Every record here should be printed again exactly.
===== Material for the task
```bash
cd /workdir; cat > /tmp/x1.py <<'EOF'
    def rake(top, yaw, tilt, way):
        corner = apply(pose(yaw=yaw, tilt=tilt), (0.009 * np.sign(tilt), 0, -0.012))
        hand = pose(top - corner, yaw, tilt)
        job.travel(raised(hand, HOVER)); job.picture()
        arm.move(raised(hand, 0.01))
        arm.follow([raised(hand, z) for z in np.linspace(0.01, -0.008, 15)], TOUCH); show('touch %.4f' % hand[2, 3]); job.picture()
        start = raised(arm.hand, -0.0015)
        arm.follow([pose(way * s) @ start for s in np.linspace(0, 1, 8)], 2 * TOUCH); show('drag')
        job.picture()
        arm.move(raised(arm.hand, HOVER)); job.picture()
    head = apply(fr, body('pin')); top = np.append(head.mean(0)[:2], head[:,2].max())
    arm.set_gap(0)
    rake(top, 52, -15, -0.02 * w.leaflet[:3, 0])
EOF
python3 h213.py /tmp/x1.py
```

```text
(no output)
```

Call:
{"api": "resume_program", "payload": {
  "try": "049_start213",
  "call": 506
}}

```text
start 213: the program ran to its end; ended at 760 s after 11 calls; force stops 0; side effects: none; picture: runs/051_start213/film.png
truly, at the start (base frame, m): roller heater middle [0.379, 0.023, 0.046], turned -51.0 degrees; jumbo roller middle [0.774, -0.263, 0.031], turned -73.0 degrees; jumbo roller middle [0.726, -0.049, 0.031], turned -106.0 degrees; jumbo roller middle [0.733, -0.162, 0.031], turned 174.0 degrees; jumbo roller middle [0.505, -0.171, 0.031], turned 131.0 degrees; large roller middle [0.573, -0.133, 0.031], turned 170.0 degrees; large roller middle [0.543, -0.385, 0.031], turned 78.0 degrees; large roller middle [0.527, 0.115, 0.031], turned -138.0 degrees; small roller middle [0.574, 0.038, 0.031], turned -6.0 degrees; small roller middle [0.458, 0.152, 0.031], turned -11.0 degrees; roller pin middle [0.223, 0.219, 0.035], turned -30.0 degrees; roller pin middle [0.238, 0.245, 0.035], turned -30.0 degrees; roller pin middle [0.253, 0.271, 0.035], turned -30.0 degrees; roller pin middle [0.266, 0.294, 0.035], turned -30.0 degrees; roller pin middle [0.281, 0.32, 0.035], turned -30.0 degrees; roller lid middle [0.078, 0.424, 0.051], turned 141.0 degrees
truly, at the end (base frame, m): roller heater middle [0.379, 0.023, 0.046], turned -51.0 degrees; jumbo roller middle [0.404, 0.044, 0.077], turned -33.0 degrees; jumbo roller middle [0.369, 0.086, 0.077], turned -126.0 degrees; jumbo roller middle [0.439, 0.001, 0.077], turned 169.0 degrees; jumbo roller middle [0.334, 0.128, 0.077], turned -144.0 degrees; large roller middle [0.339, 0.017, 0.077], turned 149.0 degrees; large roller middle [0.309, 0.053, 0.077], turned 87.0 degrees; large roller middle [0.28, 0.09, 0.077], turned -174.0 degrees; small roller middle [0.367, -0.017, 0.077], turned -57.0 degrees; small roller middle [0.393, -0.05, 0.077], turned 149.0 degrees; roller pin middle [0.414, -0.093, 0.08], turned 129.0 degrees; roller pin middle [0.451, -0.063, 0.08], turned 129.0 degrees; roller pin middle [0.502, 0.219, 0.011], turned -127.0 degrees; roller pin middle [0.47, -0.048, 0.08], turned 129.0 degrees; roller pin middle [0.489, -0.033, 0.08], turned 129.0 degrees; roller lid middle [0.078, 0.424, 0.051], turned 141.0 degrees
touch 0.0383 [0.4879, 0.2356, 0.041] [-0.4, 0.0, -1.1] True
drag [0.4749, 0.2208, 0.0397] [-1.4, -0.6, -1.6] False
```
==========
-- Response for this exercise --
```bash
cd /workdir; cat > /tmp/x1.py <<'EOF'
    def rake(top, yaw, tilt, way):
        corner = apply(pose(yaw=yaw, tilt=tilt), (0.009 * np.sign(tilt), 0, -0.012))
        hand = pose(top - corner, yaw, tilt)
        job.travel(raised(hand, HOVER)); job.picture()
        arm.move(raised(hand, 0.01))
        arm.follow([raised(hand, z) for z in np.linspace(0.01, -0.008, 15)], TOUCH); show('touch %.4f' % hand[2, 3]); job.picture()
        start = raised(arm.hand, -0.0015)
        arm.follow([pose(way * s) @ start for s in np.linspace(0, 1, 8)], 2 * TOUCH); show('drag')
        job.picture()
        arm.move(raised(arm.hand, HOVER)); job.picture()
    head = apply(fr, body('pin')); top = np.append(head.mean(0)[:2], head[:,2].max())
    arm.set_gap(0)
    rake(top, 52, -15, -0.02 * w.leaflet[:3, 0])
EOF
python3 h213.py /tmp/x1.py
```

```text
(no output)
```

Call:
{"api": "resume_program", "payload": {
  "try": "049_start213",
  "call": 506
}}

```text
start 213: the program ran to its end; ended at 760 s after 11 calls; force stops 0; side effects: none; picture: runs/051_start213/film.png
truly, at the start (base frame, m): roller heater middle [0.379, 0.023, 0.046], turned -51.0 degrees; jumbo roller middle [0.774, -0.263, 0.031], turned -73.0 degrees; jumbo roller middle [0.726, -0.049, 0.031], turned -106.0 degrees; jumbo roller middle [0.733, -0.162, 0.031], turned 174.0 degrees; jumbo roller middle [0.505, -0.171, 0.031], turned 131.0 degrees; large roller middle [0.573, -0.133, 0.031], turned 170.0 degrees; large roller middle [0.543, -0.385, 0.031], turned 78.0 degrees; large roller middle [0.527, 0.115, 0.031], turned -138.0 degrees; small roller middle [0.574, 0.038, 0.031], turned -6.0 degrees; small roller middle [0.458, 0.152, 0.031], turned -11.0 degrees; roller pin middle [0.223, 0.219, 0.035], turned -30.0 degrees; roller pin middle [0.238, 0.245, 0.035], turned -30.0 degrees; roller pin middle [0.253, 0.271, 0.035], turned -30.0 degrees; roller pin middle [0.266, 0.294, 0.035], turned -30.0 degrees; roller pin middle [0.281, 0.32, 0.035], turned -30.0 degrees; roller lid middle [0.078, 0.424, 0.051], turned 141.0 degrees
truly, at the end (base frame, m): roller heater middle [0.379, 0.023, 0.046], turned -51.0 degrees; jumbo roller middle [0.404, 0.044, 0.077], turned -33.0 degrees; jumbo roller middle [0.369, 0.086, 0.077], turned -126.0 degrees; jumbo roller middle [0.439, 0.001, 0.077], turned 169.0 degrees; jumbo roller middle [0.334, 0.128, 0.077], turned -144.0 degrees; large roller middle [0.339, 0.017, 0.077], turned 149.0 degrees; large roller middle [0.309, 0.053, 0.077], turned 87.0 degrees; large roller middle [0.28, 0.09, 0.077], turned -174.0 degrees; small roller middle [0.367, -0.017, 0.077], turned -57.0 degrees; small roller middle [0.393, -0.05, 0.077], turned 149.0 degrees; roller pin middle [0.414, -0.093, 0.08], turned 129.0 degrees; roller pin middle [0.451, -0.063, 0.08], turned 129.0 degrees; roller pin middle [0.502, 0.219, 0.011], turned -127.0 degrees; roller pin middle [0.47, -0.048, 0.08], turned 129.0 degrees; roller pin middle [0.489, -0.033, 0.08], turned 129.0 degrees; roller lid middle [0.078, 0.424, 0.051], turned 141.0 degrees
touch 0.0383 [0.4879, 0.2356, 0.041] [-0.4, 0.0, -1.1] True
drag [0.4749, 0.2208, 0.0397] [-1.4, -0.6, -1.6] False
```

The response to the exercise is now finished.